ICE: In Case of Emergency
In Case of Emergency...
ICE, or "In Case of Emergency," is a simple action that people can perform to make their cell phones more effective in emergency situations. By programming the phone number of an easy-to-reach friend or family member into the phone's directory and identifying them as I-C-E, a first responder who recovers the phone after an accident can easily communicate with the elected party.
Since 1989, the 9-1-1 ACOG system has effectively managed and replaced 120 different phone numbers that were previously used to reach police, fire, and EMS service in the Central Oklahoma region.
ACOG works with all the police, fire and EMS providers and first responders in the region and we encourage the public to implement the ICE system.It's fast.
and it is secure.
There is no simpler way of letting the emergency services know who to contact should you be involved in an accident than by using ICE.

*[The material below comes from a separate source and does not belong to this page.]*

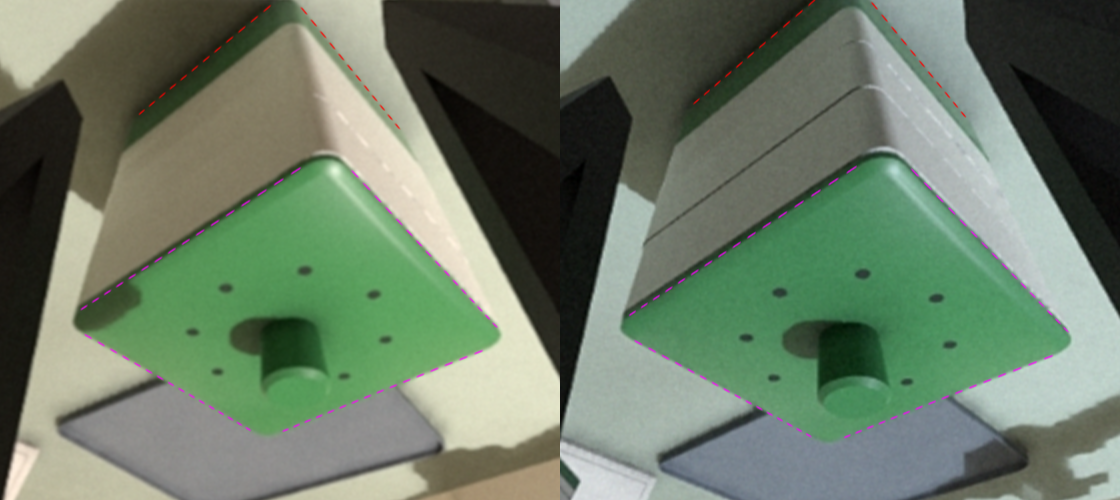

ICEing a cell phone can make it a "lifeline," and can help assist the emergency response process, especially if the victim has pre-existing medical conditions that could affect their post-accident treatment, or if they are simply unable to talk.
Accidents are sometimes unavoidable. Imagine the trauma and shock of an accident, and think how reassuring the communications process can be for someone - knowing that they are one button away from contacting a family member.
There are currently 780,000 cell phone subscribers in the Central Oklahoma region. This means that nearly 8 out of every 10 citizens possesses a cellular phone in our metropolitan area.
Many of these people acquired a wireless phone because they found it a necessary personal safety need. Now, by simply programming a phone number, the cell phone can become even more valuable than ever.
As 9-1-1 ACOG prepares to make the 9-1-1 system more effective for all cell phone users, the ICE project can be yet another emergency communications tool that will make the 9-1-1 system remain effective as the "hotline for help."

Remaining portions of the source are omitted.